Westboro Baptist Church are a notorious organisation known for using the funerals of fallen US soldiers to spread their hateful rhetoric.
The Baptist church, founded by Pastor Fred Phelps in Kansas during the 1950s, are often seen holding placards featuring offensive slogans against LGBT, Muslim, Catholic, Orthodox Christian and Jewish communities. They don’t appear to discriminate – when it comes to hate.
A key member who grew up within the church has explained why she had to leave.
Megan Phelps-Roper, granddaughter of Westboro Baptist Church founder Fred Phelps, stood on her first picket line aged just five.
Megan, now 31, recalled: ‘I was a blue-eyed, chubby-cheeked five-year-old when I joined my family on the picket line for the first time.
‘My mom made me leave my dolls in the minivan. I’d stand on a street corner in the heavy Kansas humidity, surrounded by a few dozen relatives, with my tiny fists clutching a sign that I couldn’t read yet.’
Her first sign read ‘Gays are worthy of death.’
Throughout her childhood, protests were an almost daily occurrence and the group gained international notoriety.
Senior members of the church – including Megan’s family – framed life as a battle between good and evil, well-behaved members of the church and non-believing outsiders.
‘The good was my church and its members, and the evil was everyone else. My church’s antics were such that we were constantly at odds with the world, and that reinforced our otherness on a daily basis,’ she explains in a revealing Ted talk.
It was 20 years before Megan got a glimpse of the outside world, via social media, when in 2009, she joined Twitter.

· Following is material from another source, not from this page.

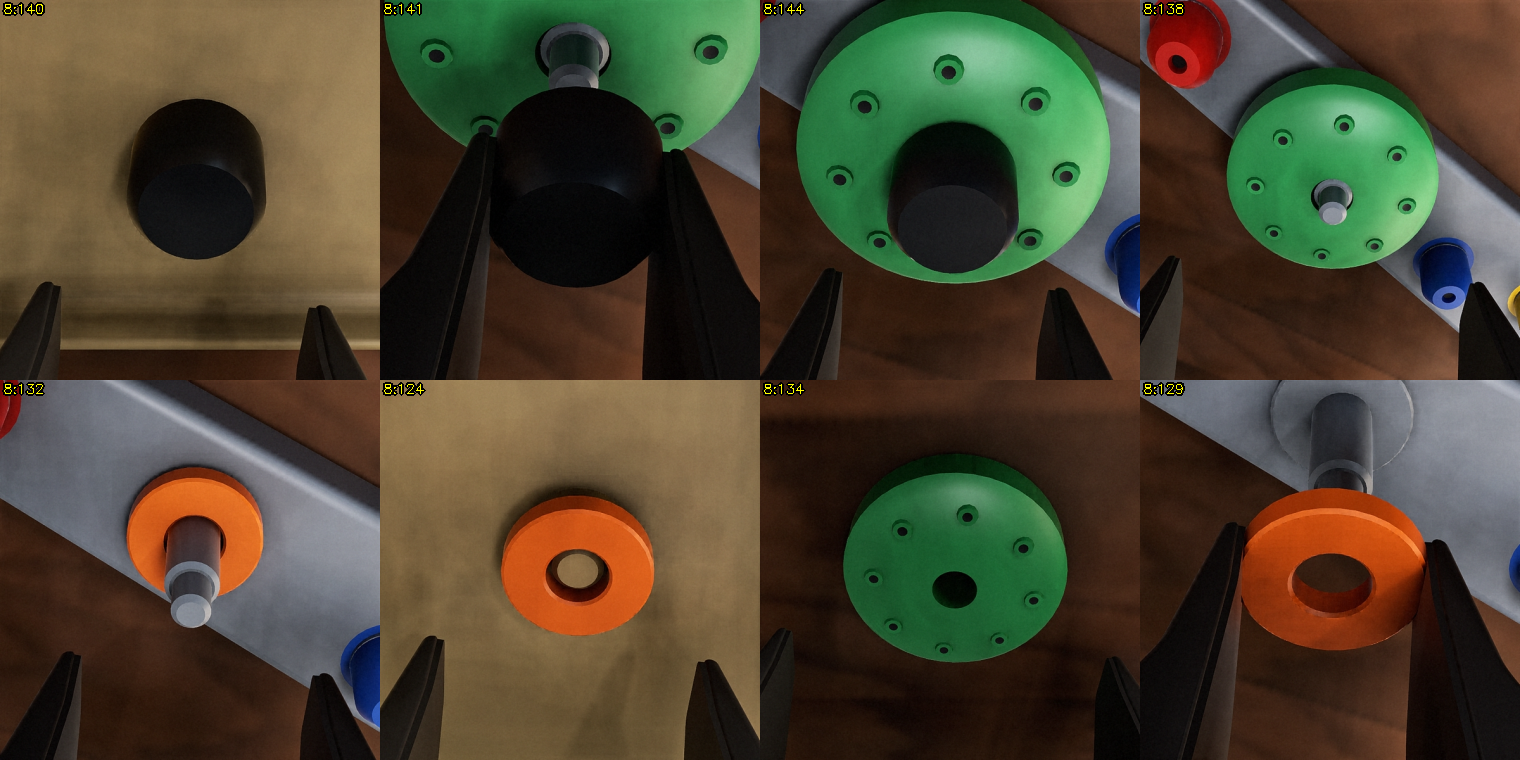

‘Initially, the people I encountered on the platform were just as hostile as I expected. They were the digital version of the screaming hordes I’d been seeing at protests since I was a kid. But in the midst of that digital brawl, a strange pattern developed. ‘
‘They would be understandably confused and caught off guard, but then a conversation would ensue. And it was civil — full of genuine curiosity on both sides. How had the other come to such outrageous conclusions about the world?’